What that means is, at least for a small interval $X$ essentially "looks like" something with density $e^{-x^{3/2 + 1/2k}}$ and the moments of this distribution act like $p^{1/(3/2 + 1/2k)}$.
From here I think it's pretty straightforward to see that the behavior above and below $r=3/2$ is what is expected. The only subtle point is what happens at $r=3/2$. This is where the fact that each term is strictly more concentrated than $e^{-x^{3/2}}$ is useful since when we move the limit into the sum each term will tend to zero.
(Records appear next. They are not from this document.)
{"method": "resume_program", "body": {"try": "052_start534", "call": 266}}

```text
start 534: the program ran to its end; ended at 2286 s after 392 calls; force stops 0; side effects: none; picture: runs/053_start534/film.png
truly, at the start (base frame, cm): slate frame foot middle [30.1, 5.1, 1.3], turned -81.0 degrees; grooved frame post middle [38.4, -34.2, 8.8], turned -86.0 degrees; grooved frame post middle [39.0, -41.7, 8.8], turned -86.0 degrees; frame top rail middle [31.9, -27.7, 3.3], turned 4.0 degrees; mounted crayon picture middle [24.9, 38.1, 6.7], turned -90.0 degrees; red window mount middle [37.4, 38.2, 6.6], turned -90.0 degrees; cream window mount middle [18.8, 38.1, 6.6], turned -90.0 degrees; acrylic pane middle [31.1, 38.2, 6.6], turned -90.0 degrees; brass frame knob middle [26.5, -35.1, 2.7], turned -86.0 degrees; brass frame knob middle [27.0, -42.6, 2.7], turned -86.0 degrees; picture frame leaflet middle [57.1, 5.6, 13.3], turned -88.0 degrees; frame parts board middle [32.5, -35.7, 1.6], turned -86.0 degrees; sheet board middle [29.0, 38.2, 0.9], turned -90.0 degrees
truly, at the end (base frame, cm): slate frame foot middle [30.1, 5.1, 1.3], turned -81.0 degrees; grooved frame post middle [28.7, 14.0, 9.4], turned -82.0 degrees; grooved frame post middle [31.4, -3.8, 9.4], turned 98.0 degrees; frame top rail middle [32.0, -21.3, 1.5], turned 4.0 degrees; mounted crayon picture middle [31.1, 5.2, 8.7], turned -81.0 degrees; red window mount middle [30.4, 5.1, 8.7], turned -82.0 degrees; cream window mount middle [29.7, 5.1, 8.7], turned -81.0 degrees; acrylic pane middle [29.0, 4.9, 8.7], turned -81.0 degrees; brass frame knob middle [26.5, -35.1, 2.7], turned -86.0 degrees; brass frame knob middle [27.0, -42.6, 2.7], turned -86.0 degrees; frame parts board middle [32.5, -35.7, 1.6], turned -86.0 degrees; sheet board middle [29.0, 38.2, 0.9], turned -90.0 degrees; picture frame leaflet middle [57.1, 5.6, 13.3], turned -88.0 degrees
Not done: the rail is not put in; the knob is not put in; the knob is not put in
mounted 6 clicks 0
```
The other fact that is important, but not well known, is that $e^{-x^\alpha}$ has moments like $p^{1/\alpha}$. This has much more well known special cases when $\alpha = 1$ or 2. A good reference for this is Chapter 2 of this book, especially the subsection on "Orlicz norms."
I will say that the choice of $r=3/2$ is arbitrary. The example can be adjusted to use any $r \geq 1$.